The station was originally opened on 1 June 1880 by the Glasgow and South Western Railway during the extension of the former Ardrossan Railway to Largs. It was renamed Fairlie Town on 30 June 1952, however this name was short-lived and the station became Fairlie High on 2 March 1953. A camping coach was positioned here by the Scottish Region from 1954 to 1955, two coaches from 1956 to 1957 and two coaches again from 1961 to 1963. The station was renamed back to its original title some time before 1986.

Following the construction of Hunterston A nuclear power station, a siding was provided for flask trains, which was subsequently used for Hunterston B. In the mid 1990s, this was moved to the Hunterston Ore Terminal.

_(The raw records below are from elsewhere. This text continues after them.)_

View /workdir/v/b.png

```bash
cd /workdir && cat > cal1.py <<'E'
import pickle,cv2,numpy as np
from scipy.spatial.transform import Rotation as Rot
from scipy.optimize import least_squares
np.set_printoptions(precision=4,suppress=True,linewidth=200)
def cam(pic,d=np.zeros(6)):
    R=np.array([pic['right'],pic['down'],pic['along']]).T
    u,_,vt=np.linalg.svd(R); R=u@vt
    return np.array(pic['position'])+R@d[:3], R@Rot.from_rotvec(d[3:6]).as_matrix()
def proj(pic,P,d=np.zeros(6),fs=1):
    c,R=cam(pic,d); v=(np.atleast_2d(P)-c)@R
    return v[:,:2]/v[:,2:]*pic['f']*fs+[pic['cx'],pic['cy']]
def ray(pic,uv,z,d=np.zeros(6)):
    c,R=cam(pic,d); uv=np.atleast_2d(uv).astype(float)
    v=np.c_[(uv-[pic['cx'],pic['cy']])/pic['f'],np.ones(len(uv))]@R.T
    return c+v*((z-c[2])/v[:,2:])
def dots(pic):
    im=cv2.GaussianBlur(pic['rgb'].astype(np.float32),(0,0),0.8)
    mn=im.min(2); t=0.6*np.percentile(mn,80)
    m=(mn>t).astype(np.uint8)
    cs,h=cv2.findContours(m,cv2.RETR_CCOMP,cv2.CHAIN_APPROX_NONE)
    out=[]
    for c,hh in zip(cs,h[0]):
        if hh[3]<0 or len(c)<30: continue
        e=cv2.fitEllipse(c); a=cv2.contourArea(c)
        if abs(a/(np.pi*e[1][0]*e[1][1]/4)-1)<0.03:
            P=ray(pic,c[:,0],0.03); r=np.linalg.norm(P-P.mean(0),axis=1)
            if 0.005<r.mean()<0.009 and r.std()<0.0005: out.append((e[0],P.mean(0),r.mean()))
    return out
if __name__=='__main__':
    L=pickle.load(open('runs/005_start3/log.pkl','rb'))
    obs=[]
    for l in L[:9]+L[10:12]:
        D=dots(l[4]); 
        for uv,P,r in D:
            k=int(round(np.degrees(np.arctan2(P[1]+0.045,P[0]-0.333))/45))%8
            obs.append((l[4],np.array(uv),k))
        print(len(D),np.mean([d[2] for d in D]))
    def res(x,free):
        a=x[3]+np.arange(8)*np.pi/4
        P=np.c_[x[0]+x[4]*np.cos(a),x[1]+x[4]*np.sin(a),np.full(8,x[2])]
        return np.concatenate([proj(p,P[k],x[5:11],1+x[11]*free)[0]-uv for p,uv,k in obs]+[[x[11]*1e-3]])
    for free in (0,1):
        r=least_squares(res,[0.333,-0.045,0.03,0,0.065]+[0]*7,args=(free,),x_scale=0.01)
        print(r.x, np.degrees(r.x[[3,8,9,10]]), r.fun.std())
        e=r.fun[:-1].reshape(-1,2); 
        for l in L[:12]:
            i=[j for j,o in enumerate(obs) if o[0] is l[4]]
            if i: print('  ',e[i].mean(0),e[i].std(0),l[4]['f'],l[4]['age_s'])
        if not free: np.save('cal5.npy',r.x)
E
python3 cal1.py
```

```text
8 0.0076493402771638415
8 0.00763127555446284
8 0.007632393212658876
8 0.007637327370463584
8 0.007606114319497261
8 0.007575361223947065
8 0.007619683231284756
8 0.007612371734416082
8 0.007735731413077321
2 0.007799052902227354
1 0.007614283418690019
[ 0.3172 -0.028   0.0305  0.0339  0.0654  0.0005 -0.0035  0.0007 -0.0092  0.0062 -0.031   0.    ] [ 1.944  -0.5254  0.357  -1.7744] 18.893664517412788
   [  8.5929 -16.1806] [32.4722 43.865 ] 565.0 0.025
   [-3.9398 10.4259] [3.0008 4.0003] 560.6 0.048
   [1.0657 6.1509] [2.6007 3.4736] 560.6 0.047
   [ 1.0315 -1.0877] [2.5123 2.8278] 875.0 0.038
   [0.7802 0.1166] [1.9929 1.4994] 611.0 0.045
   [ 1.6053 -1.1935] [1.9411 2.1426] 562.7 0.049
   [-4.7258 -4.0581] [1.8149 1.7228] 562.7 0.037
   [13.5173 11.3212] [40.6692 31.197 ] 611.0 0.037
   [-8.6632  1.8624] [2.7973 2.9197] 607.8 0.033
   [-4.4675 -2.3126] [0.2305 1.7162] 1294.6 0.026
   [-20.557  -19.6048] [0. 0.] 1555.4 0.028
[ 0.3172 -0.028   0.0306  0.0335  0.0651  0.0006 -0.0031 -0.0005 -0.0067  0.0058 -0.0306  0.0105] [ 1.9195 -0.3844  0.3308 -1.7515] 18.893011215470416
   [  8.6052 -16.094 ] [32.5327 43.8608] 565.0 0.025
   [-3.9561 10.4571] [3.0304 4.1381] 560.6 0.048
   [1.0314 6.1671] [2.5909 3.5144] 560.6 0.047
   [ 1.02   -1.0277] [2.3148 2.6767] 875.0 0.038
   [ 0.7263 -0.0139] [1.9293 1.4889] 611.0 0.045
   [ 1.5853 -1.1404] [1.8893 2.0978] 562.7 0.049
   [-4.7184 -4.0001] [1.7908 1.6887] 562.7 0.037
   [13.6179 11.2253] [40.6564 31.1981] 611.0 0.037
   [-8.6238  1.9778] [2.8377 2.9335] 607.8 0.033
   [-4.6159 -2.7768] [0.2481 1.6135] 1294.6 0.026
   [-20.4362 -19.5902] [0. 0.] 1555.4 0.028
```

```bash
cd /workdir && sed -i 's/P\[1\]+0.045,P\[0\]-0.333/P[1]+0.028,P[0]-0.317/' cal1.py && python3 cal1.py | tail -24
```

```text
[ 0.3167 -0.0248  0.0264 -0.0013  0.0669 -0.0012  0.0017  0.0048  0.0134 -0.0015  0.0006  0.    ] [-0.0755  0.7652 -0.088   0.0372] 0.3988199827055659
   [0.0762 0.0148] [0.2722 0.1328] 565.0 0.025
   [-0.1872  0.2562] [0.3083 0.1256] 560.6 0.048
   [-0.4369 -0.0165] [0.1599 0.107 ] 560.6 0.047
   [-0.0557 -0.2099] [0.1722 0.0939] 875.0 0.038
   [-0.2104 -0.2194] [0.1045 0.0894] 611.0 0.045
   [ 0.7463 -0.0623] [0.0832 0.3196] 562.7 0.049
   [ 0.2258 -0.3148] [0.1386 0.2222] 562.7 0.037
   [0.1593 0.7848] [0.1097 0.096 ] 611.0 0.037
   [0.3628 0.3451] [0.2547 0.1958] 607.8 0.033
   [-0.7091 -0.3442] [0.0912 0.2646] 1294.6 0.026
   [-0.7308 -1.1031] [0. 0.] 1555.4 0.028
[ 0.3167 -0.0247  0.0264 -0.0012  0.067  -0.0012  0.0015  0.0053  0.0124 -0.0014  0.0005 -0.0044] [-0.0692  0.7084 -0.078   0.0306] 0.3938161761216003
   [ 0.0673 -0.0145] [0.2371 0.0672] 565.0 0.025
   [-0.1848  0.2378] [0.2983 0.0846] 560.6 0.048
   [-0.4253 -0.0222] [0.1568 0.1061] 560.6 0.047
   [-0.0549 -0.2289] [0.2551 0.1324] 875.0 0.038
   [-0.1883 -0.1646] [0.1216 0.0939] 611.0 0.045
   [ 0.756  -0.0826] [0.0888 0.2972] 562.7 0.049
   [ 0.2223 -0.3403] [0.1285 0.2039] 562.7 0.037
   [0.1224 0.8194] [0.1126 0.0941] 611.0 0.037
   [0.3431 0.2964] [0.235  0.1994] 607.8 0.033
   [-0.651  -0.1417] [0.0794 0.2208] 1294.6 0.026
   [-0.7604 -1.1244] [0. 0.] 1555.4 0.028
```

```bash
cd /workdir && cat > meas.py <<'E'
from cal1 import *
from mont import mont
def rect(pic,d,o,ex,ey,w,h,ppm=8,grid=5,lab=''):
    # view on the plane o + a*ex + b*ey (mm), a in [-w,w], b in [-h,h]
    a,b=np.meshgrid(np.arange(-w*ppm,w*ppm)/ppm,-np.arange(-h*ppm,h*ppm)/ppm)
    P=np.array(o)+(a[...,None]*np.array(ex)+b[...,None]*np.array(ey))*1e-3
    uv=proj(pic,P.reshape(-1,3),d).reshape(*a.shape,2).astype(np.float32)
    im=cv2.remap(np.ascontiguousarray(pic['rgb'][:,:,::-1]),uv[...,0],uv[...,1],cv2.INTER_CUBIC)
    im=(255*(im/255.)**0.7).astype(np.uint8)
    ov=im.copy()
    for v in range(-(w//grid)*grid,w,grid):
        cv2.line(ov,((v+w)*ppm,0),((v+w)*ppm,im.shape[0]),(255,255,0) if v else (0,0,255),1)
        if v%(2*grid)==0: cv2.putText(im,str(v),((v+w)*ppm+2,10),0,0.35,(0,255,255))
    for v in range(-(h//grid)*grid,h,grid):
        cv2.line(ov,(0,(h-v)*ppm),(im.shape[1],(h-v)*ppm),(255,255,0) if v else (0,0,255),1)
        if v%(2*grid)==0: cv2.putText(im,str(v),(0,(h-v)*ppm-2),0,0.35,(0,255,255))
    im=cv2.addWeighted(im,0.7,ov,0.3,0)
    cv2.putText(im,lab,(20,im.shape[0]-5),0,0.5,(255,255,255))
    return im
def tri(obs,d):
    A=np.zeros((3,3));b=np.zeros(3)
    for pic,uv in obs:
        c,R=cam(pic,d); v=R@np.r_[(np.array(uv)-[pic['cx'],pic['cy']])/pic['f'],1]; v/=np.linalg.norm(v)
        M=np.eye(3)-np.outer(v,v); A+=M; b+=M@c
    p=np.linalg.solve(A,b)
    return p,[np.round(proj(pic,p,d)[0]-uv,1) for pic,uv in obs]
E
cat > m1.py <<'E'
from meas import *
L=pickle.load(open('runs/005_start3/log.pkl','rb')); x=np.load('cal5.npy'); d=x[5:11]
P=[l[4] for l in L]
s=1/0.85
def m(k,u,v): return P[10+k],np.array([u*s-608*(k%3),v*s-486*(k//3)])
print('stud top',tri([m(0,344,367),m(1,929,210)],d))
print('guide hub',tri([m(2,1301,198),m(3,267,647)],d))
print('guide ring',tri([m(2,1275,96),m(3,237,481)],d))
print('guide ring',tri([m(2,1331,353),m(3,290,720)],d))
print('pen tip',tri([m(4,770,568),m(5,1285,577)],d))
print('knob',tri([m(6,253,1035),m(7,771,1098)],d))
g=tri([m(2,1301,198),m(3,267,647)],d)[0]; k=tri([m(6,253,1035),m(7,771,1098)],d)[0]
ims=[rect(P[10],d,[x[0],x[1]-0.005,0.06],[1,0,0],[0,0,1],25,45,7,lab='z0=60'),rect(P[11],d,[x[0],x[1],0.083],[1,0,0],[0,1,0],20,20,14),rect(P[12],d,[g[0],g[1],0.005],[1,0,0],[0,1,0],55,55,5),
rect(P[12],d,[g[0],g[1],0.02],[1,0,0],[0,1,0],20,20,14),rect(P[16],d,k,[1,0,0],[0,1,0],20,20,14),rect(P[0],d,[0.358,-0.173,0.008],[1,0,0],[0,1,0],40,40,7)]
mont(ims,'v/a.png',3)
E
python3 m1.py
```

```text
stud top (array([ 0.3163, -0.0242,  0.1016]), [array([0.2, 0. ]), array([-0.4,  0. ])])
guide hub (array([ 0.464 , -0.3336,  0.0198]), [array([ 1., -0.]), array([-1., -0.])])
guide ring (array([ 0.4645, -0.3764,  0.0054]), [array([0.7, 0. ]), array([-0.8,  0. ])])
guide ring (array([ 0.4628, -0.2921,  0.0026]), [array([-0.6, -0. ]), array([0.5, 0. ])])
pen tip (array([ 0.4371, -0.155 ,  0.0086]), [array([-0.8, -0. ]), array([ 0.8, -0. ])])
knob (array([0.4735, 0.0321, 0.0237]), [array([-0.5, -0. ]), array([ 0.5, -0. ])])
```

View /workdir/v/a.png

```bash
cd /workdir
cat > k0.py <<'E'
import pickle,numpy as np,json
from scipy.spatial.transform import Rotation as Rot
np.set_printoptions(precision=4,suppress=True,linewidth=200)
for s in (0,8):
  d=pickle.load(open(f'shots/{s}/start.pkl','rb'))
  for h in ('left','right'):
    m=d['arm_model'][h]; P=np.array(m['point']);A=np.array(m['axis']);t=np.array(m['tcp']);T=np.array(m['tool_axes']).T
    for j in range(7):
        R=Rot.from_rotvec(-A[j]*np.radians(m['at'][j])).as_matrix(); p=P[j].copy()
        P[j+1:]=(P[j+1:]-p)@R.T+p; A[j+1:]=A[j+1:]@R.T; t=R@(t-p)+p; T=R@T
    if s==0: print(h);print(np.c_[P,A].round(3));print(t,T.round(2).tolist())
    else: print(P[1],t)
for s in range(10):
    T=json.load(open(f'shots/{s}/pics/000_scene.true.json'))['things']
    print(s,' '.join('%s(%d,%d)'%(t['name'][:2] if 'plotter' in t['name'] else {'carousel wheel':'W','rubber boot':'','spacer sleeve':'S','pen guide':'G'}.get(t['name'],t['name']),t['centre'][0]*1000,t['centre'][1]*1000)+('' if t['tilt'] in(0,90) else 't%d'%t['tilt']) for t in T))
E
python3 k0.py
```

Originally a two platform station, it now has only one platform, the former northbound platform. The southbound platform was demolished and its track removed as part of the electrification of the Largs branch of the Ayrshire Coast Line in 1986. The 1004 yd long Fairlie Tunnel is directly to the north of the station.

== Services ==
- 1tph to Largs
- 1tph to Glasgow Central via and

The basic service runs throughout the week, including Sundays. Additional semi-fast trains run during the weekday business peaks.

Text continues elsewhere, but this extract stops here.